Is your pension at risk? Most companies have a product or service from which other lines
of business can grow. Ford has cars and trucks, and Dell has computers. In the developed world as companies realize how costly guaranteed
pensions can be, and how they impact profit, we are seeing pensions change. Although
the shift to defined contribution (DC) schemes has been clear in
America since the early 1990s, the financial crisis has accelerated this
trend. Indeed, many Western firms no longer offer defined benefit schemes to new
employees. Instead their far stingier cousin, the DC scheme, is the only
option for fresh recruits as companies limit future liabilities.
During the Presidential campaign both Barack Obama and Mitt Romney raised concerns about underfunded pension programs as poor management has led many pension systems to seek bailouts. State pensions have reached deficit levels of $767 billion in the U.S. The largest 100 corporate-defined pensions have hit $454 billion in unfunded liabilities.The blame for the underfunding of retirement systems, on the public level, lies generally with legislatures, which have raised pension benefits to unaffordable levels while failing to contribute enough to properly fund obligations. They've also kept assumed return rates high, making plans appear better funded than they are. Private companies have simply promised too much to workers that are living longer at a time that business pressures are changing.

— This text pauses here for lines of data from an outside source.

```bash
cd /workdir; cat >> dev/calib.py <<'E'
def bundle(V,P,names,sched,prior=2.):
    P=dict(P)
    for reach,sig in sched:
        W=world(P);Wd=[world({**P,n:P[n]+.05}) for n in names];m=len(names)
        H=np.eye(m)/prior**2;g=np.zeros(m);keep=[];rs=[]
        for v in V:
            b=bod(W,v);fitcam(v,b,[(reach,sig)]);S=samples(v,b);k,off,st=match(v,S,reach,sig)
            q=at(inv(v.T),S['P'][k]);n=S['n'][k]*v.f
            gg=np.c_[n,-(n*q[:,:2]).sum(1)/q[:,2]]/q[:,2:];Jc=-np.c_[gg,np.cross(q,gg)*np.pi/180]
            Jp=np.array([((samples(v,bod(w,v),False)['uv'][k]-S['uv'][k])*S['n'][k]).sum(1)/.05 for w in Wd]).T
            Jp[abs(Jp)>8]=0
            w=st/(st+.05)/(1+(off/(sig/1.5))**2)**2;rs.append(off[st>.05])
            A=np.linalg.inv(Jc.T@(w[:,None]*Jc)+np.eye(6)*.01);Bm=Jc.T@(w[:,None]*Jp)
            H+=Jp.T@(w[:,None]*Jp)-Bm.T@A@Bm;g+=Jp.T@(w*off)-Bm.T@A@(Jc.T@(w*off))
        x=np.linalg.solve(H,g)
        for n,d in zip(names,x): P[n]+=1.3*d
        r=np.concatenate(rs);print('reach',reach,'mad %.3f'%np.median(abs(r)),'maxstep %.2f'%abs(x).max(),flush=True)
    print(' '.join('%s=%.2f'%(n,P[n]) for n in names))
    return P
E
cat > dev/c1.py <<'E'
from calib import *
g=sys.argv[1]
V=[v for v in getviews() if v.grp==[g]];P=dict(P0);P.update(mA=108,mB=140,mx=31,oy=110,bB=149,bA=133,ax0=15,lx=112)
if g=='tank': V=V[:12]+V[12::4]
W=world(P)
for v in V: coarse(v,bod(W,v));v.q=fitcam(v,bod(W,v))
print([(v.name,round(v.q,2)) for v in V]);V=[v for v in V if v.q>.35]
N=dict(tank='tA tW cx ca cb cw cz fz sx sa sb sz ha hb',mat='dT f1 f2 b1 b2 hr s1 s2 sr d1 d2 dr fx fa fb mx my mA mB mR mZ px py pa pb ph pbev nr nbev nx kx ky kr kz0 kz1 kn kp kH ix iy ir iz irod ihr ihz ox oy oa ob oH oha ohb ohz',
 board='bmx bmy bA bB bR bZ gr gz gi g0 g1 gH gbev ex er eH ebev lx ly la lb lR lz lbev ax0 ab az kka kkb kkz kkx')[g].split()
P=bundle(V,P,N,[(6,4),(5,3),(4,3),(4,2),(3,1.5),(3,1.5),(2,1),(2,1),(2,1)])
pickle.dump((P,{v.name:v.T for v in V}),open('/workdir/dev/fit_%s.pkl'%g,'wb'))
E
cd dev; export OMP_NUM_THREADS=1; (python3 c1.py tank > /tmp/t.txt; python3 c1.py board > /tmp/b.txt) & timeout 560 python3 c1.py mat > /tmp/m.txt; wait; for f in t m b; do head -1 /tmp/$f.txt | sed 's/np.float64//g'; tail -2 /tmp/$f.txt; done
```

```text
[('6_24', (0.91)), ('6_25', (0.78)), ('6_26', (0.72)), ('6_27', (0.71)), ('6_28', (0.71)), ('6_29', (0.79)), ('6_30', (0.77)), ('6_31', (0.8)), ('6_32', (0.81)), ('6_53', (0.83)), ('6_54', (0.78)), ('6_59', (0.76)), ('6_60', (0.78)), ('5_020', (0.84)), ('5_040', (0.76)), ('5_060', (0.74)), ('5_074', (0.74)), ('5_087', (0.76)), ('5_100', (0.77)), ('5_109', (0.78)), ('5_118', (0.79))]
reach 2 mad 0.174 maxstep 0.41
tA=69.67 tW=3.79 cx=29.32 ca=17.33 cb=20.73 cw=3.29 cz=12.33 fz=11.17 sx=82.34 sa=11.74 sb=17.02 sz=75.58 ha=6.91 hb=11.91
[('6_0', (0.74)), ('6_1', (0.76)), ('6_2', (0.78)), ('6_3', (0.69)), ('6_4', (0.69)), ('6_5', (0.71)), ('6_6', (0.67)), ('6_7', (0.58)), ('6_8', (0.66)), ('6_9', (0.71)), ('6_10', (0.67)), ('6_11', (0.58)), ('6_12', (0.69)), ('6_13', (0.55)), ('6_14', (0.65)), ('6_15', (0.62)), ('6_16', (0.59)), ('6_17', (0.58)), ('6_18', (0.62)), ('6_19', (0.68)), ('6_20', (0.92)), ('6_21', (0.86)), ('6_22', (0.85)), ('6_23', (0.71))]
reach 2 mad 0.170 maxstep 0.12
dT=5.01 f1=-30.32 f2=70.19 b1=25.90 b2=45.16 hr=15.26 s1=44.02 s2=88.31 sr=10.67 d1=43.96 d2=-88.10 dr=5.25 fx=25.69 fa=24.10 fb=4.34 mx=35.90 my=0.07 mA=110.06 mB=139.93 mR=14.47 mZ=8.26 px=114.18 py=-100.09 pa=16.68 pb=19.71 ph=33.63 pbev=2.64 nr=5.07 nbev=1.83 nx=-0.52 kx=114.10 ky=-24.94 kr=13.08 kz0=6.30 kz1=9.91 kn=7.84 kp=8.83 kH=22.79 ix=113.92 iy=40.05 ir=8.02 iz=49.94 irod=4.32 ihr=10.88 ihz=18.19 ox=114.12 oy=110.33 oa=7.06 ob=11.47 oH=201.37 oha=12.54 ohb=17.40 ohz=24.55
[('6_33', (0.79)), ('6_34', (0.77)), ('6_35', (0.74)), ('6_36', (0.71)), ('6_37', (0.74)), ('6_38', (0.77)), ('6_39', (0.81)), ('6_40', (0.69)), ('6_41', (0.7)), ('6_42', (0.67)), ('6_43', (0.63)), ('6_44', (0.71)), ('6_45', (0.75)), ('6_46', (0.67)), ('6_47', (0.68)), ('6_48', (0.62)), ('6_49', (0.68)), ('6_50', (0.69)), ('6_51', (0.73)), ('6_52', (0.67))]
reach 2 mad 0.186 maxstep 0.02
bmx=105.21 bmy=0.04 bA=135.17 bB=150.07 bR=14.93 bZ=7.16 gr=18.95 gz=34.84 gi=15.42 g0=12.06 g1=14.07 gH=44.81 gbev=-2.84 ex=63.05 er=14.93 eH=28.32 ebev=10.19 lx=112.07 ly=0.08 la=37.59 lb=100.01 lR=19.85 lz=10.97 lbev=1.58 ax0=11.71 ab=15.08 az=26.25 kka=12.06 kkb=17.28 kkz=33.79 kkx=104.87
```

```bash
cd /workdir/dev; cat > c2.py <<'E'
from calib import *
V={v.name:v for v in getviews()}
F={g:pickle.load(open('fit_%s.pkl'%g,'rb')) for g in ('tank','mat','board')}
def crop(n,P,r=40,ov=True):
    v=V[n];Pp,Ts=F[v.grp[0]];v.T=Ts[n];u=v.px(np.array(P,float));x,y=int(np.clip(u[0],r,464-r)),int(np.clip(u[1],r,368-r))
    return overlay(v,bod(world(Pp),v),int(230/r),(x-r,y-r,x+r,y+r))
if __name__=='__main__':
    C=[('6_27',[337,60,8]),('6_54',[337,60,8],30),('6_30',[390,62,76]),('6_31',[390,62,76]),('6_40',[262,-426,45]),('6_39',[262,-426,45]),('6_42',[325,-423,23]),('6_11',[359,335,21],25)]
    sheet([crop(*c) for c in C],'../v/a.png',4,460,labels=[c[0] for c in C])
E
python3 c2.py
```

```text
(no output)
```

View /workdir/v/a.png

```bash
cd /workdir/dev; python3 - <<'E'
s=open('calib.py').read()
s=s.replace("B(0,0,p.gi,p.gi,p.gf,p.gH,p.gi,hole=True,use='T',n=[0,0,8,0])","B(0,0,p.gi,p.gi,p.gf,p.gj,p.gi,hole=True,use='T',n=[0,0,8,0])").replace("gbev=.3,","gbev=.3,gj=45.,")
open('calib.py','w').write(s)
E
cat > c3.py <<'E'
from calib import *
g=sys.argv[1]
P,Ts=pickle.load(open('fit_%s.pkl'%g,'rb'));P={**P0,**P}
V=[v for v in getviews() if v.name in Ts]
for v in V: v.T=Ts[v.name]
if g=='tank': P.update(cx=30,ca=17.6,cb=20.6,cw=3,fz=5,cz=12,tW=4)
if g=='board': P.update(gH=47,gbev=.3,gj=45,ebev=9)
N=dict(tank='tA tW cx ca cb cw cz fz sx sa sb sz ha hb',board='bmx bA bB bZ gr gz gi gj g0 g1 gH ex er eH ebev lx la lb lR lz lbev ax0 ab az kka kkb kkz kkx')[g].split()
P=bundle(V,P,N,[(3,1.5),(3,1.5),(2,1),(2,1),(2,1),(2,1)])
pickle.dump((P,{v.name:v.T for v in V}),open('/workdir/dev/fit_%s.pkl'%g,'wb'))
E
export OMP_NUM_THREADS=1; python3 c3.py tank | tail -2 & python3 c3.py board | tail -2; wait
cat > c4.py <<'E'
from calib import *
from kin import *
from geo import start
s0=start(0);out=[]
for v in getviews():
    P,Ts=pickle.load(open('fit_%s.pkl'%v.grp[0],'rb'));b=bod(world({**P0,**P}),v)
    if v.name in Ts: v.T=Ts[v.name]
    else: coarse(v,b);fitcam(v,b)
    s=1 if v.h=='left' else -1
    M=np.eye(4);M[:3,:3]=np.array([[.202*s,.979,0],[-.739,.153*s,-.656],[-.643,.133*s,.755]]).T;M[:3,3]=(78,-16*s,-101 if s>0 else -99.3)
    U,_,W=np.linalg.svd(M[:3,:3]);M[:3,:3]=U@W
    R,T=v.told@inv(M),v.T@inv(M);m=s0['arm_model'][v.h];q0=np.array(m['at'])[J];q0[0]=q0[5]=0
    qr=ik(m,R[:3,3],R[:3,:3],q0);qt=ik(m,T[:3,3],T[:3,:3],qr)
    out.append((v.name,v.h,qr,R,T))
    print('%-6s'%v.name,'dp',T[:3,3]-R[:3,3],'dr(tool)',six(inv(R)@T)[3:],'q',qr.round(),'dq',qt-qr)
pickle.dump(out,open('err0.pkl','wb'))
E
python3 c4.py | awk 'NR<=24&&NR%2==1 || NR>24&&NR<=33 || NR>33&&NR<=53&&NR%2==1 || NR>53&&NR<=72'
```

In the UK stock market turmoil and record low interest rates have left workers nearing retirement with private pensions worth substantially less than those who finished work three years ago. New figures show that overall pension incomes are now 30% lower than they were three years ago when the government began attempts to boost the economy through quantitative easing. Peter McDonald, a partner in the pension practice at PwC, warned that those retiring this year would be left "between a rock and a hard place", forced to defer claiming a pension until the market picks up. With stock market turmoil set to continue and this week's resumption of the Bank of England's quantitative easing program, injecting another £75bn of new money into the economy, annuity payouts are set to shrink further. The FTSE has fallen by about 15% since May, which has cut the value of many workers' private pensions schemes.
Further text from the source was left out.